The motion is DENIED.
5. KRUPP VS. CALIFORNIA AUTOMOBILE INSURANCE COMPANY 2023-01370850 MOTION FOR LEAVE TO FILE AMENDED COMPLAINT
The Motion of Plaintiffs Marshall and Serafina Krupp individually and as trustees for the Marshall Krupp and Serafina Krupp Family Revocable Trust for leave to file a Third Amended Complaint (“TAC”) is GRANTED.
“The court may . . . in its discretion, after notice to the adverse party, allow, upon any terms as may be just, an amendment to any pleading . . .” (Code Civ. Proc. § 473, subd. (a)(1).) “Any judge, at any time before or after commencement of trial, in the furtherance of justice, and upon such terms as may be proper, may allow the amendment of any pleading or pretrial conference order.” (Code Civ. Proc. § 576.)
“If the motion to amend is timely made and the granting of the motion will not prejudice the opposing party, it is error to refuse permission to amend and where the refusal also results in a party being deprived of the right to assert a meritorious cause of action or a meritorious defense, it is not only error but an abuse of discretion.” (Morgan v. Sup.Ct. (1959) 172 Cal.App.2d 527, 530.)
“Courts must apply a policy of liberality in permitting amendments at any stage of the proceeding, including during trial, when no prejudice to the opposing party is shown. However, even if a good amendment is proposed in proper form, unwarranted delay in presenting it may—of itself—be a valid reason for denial.” (P&D Consultants, Inc. v.
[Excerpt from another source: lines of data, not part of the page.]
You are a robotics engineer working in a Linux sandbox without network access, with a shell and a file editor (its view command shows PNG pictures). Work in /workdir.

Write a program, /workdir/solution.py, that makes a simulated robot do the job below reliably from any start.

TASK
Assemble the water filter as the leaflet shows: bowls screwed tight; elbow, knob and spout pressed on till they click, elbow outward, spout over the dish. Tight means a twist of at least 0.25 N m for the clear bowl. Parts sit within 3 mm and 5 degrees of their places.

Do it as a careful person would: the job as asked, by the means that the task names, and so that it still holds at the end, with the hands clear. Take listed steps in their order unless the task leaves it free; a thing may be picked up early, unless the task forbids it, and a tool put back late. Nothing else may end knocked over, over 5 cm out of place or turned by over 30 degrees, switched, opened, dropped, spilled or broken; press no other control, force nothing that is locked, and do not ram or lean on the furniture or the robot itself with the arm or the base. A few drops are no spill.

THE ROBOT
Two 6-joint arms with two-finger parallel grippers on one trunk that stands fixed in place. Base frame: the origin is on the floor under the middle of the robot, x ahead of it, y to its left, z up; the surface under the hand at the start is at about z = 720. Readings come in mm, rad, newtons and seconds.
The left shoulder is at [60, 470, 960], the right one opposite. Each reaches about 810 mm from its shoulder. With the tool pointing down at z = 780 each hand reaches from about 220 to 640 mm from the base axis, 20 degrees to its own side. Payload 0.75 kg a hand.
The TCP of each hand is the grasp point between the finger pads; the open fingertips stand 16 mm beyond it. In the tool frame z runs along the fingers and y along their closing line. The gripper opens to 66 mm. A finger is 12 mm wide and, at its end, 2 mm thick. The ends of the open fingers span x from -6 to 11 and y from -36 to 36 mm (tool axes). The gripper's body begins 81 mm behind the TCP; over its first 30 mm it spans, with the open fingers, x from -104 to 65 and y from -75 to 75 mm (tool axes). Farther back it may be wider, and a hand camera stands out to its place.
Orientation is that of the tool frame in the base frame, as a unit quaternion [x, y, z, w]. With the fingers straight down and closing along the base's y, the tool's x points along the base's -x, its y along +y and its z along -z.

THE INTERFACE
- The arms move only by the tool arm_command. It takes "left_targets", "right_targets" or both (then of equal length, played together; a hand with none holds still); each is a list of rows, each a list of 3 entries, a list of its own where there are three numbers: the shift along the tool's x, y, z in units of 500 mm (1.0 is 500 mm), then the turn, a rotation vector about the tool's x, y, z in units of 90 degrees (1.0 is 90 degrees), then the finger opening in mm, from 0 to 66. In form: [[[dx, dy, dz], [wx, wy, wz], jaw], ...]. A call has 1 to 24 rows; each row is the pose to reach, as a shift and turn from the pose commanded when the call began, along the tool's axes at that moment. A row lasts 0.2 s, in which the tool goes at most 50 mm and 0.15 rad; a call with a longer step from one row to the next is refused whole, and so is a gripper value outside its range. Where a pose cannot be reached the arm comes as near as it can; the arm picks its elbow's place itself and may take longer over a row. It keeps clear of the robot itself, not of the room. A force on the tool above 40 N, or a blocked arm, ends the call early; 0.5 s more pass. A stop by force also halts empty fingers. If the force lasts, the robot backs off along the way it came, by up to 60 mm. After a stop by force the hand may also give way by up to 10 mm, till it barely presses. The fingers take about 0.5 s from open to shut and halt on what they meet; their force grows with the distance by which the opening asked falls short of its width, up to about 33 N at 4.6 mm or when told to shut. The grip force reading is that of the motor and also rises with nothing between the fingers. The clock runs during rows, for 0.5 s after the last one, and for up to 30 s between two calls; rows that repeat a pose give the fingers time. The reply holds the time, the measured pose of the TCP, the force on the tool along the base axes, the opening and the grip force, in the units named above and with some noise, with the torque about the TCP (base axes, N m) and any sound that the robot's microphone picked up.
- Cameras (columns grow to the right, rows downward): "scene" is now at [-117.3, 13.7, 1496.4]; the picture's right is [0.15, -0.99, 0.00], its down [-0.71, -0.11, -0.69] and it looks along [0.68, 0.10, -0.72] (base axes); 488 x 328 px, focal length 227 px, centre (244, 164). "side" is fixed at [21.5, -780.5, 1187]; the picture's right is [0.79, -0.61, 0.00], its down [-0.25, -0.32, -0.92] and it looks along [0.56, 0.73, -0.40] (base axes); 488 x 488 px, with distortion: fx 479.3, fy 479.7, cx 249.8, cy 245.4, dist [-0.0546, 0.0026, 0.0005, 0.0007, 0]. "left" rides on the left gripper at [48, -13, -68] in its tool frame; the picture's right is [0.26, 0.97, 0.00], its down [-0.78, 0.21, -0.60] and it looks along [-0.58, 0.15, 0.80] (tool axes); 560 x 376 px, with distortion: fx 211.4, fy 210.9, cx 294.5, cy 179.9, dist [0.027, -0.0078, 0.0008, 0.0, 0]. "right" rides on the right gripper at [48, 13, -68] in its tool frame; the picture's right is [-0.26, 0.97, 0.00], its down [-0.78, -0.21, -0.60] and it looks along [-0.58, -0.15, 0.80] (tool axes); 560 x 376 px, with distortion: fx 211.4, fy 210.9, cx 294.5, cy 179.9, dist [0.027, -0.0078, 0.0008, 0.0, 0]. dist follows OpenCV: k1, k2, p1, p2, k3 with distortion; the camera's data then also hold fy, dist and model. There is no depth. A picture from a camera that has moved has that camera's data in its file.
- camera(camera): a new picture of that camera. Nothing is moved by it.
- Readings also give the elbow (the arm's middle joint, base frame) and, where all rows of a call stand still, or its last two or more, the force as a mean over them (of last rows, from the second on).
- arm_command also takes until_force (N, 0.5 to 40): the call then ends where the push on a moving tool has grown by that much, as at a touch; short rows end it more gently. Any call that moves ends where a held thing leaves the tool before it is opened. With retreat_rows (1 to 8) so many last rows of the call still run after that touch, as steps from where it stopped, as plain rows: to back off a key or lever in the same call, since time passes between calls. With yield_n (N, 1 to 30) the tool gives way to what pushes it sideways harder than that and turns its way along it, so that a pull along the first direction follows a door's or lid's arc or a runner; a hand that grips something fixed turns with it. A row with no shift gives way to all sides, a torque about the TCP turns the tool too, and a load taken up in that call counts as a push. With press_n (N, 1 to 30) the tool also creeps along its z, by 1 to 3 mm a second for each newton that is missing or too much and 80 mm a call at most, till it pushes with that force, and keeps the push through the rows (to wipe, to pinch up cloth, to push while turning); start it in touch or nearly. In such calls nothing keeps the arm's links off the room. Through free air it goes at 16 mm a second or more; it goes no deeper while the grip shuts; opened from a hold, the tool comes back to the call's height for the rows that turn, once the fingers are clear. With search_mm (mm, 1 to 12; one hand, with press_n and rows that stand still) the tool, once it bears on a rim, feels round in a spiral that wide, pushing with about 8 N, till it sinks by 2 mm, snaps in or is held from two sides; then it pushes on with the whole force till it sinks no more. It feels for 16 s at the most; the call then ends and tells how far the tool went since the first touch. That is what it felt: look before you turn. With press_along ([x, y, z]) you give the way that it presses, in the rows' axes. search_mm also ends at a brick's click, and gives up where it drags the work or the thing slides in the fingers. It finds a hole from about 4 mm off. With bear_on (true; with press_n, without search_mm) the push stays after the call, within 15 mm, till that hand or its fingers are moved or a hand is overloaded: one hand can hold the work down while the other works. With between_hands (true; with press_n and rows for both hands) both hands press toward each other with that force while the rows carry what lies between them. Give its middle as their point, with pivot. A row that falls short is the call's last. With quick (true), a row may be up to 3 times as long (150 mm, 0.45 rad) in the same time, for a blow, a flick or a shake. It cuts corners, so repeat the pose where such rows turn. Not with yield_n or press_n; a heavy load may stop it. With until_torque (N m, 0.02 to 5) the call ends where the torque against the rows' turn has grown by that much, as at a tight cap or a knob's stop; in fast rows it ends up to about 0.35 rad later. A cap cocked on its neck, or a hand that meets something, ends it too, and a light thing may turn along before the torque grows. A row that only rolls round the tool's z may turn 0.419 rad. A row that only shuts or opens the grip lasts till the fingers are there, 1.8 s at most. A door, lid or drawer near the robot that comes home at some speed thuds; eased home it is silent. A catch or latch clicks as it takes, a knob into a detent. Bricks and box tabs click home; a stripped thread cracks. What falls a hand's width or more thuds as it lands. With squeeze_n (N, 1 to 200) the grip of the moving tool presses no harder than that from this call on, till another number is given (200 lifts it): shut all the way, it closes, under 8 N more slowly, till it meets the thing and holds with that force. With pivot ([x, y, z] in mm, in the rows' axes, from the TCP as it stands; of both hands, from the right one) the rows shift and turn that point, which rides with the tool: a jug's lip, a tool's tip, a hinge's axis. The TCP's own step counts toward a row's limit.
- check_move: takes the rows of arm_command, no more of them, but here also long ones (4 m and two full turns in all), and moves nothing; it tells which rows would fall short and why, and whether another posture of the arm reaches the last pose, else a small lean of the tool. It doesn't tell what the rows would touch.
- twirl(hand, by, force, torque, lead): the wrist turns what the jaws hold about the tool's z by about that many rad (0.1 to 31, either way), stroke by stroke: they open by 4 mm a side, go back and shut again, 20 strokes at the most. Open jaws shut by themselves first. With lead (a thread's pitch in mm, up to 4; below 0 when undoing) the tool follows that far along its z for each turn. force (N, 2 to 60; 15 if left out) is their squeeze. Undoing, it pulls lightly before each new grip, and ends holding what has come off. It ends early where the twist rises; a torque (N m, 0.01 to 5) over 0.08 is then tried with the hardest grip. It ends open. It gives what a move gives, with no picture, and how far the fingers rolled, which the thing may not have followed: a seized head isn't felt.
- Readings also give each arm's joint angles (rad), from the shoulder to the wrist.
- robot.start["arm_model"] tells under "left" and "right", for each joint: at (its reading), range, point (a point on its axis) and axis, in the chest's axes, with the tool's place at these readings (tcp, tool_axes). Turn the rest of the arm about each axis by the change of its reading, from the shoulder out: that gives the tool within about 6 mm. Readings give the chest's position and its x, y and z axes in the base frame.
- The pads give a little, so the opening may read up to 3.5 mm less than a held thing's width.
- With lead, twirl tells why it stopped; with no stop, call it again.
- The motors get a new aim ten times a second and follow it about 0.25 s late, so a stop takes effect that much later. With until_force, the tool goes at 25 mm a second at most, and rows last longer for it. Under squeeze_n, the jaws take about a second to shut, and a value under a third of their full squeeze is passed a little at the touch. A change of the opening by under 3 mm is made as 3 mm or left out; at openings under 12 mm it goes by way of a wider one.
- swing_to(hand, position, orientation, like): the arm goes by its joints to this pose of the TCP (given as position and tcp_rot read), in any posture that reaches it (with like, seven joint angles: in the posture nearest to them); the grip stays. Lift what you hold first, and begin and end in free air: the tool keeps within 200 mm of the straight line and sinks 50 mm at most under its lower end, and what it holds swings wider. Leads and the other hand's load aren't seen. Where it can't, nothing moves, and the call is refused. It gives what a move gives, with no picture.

City of Carlsbad (2010) 190 Cal.App.4th 1332, 1345; internal citations and internal quotation marks omitted.)
“Although courts are bound to apply a policy of great liberality in permitting amendments to the complaint at any stage of the proceedings, up to and including trial, this policy should be applied only ‘[w]here no prejudice is shown to the adverse party. . . .’ [Citation.] A different result is indicated ‘[w]here inexcusable delay and probable prejudice to the opposing party is shown.’ [Citation.]” (Magpali v. Farmers Group, Inc. (1996) 48 Cal.App.4th 471, 487.)
Plaintiffs seek to file a TAC to add factual allegations supporting punitive damages and a prayer for punitive damages.